Aún hoy, este ejercicio moderno sigue en boga. G. Scaraffia define heroicamente el carisma de la contradicción en el dandi contra la sociedad burguesa, que basa su coherencia en un modelo económico, mientras que el primero desenmascara una fachada moral y la esclavitud que supone la burguesía a la que se vincula. La incoherencia como una prohibida paz sin marcar una tregua ni con su mente.

Porque, como demuestra el Bolero de Ravel, cada nuevo retorno, aunque coincide con el precedente, queda irremediablemente lejos de él, para bien o para mal (Scaraffia, Diccionario del Dandi).

Sí claro, claro...

Por todo esto hay algo que chirría cuando -muy consecuente con la modernidad, eso sí- afirmamos que no se debe juzgar a un autor por contradecirse o por no ser coherente consigo mismo, sea por sus actos o por su manera de abordar lo que propone en su discurso. Lo siento, pero seguramente la mayoría, al contrario de Baudelaire, no pueden conformarse sólo con sentir.

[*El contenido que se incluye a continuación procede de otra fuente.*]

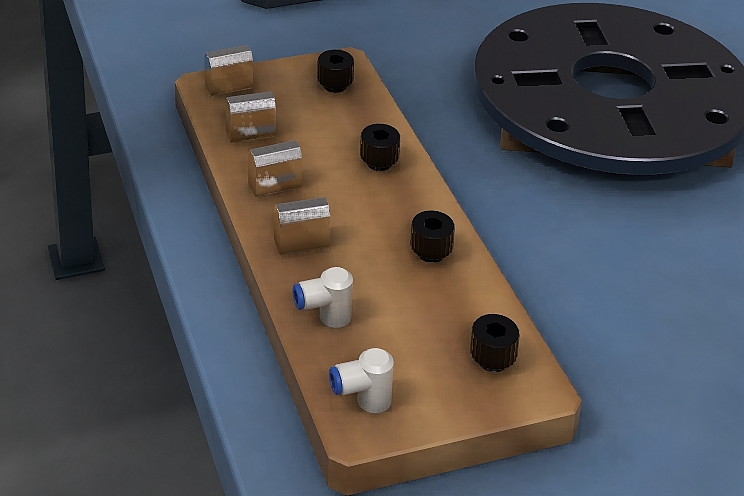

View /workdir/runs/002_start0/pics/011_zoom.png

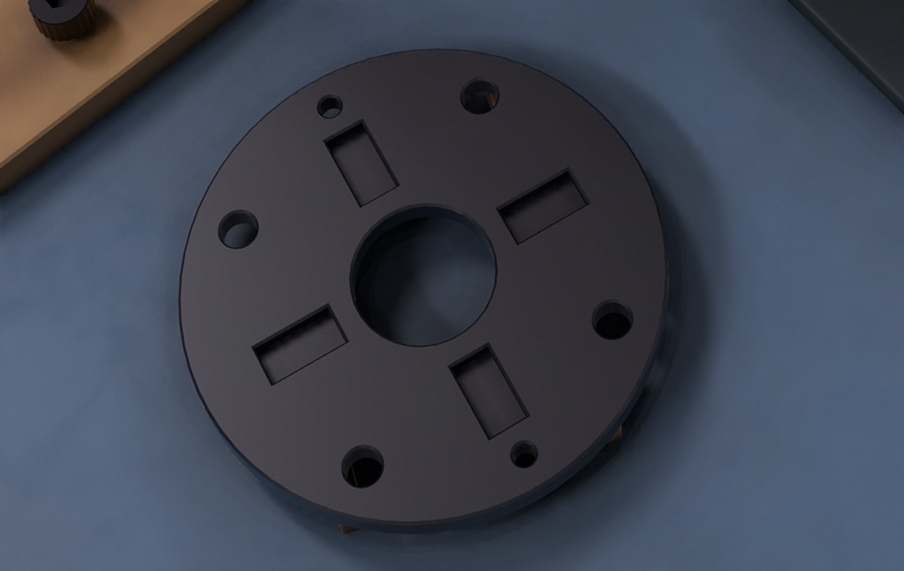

Eso es una máscara, en el sentido más valeryano del término: Nunca pensamos que lo que pensamos oculta lo que somos (Valéry, Monsieur Teste). Una máscara y una tendencia horrible hacia las proclamas.

Farsa también es uno de los significados de mascarada.

Fuentes Bibliográficas

Azúa, Félix de. La paradoja del primitivo, Seix Barral, Barcelona, 1983.
Baudelaire, Charles. El arte romántico, traducción de F.J.Solero, Schapire, Buenos Aires, 1954.
-------------------. Salones y otros escritos sobre arte, traducción de Carmen Santos, Visor, Madrid, 1996.
Löwith, Karl, Paul Valéry: rasgos centrales de su pensamiento filosófico, traducción de Griselda Mársico, Katz editores, Madrid, 1999.
Scaraffia, Giuseppe, Diccionario del dandi, traducción de Francisco Campillo. Antonio Machado libros, Madrid, 2009.
Valéry, Paul. El Cementerio Marino, traducción de Alfonso Gutiérrez Hermosillo, El Aleph,1999 según la versión aparecida en “Et Caetera”, nº 17/ 18, tomo V, Guadalajara, Jalisco, 1955.
-------------Monsieur Teste, traducción de José Luis Arántegui, Visor, Madrid 1999
-------------Teoría poética y estética, traducción de Carmen Santos, La balsa de la medusa, Madrid, 2009.